Consequently, it is important that companies involved in wholesale distribution of medicinal products ensure that they only receive medicinal products from companies authorised to wholesale distribute or manufacture the relevant products. See section 21 of the Danish executive order on good distribution practice (GDP).
Qualification of suppliers of medicinal products
According to the GDP guidelines, companies must qualify and approve suppliers before they receive any medicinal products.
Companies should pay special attention to assessing the suitability, competence and reliability of the supplier before entering into a new contract with new suppliers.
Pharmaceutical companies, such as wholesale distributors, parallel importers and parallel distributors, must adopt a procedure for this qualification and approval, and they must document and review the approval regularly.
See the GDP guidelines, section 5.2 for more information on qualification of suppliers.
Verification of authorisation
When a wholesale distributor receives a company authorisation from a supplier, the wholesale distributor must make sure that the authorisation covers the supply of the desired medicinal products and that the authorisation is still valid. In addition, the distributor should check that the authorisation is authentic - generally, by checking that it is registered in the EudraGMDP database.
The EudraGMDP database is an EU community database maintained and operated by the European Medicines Agency (EMA). The national regulatory authorities upload authorisations and certificates. The database contains information about manufacturers and wholesale distributors in the EU/EEA.
It is a relatively new feature that the authorities can upload wholesale distribution authorisations to the EudraGMDP database. Consequently, the database does not contain all wholesale distribution authorisations in the EU/EEA. Thus, a supplier may have an authorisation even though it does not appear from the database. The reason may be that the national regulatory authority which issued the authorisation has not yet uploaded it to the database.
Therefore, the wholesale distributor has to check the authenticity of the authorisation via the relevant regulatory authority if no search results are found in the EudraGMDP database. You can search the lists of authorised companies on the website of the issuing regulatory authority or – if such lists are not available – contact the authority.

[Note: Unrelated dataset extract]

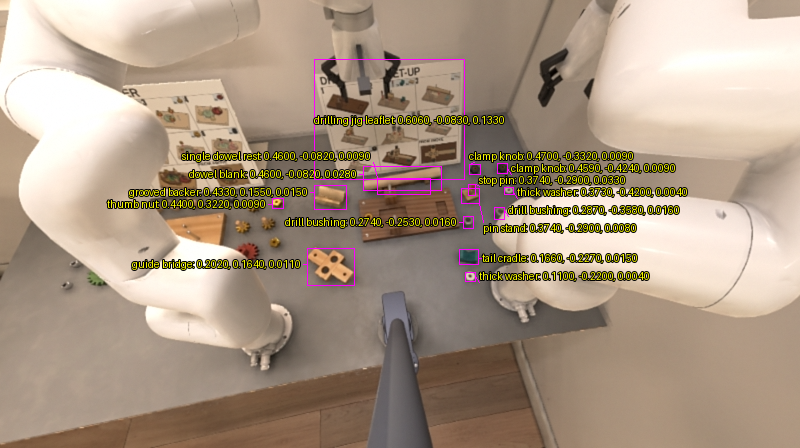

Contact details of the regulatory authorities in the EU are available at EMA’s website
Search the EudraGMDP database
In the EudraGMDP database, you can search for Manufacturing and Importation Authorisations (MIAs) under the ”MIA” tab. You can search for Wholesale Distribution Authorisations (WDAs) within the EU/EEA under the “WDA” tab. You can search for GMP certificates under the ”GMP” tab and for GDP certificates under the ”GDP” tab. Certificates are issued by the authorities when they have inspected a company.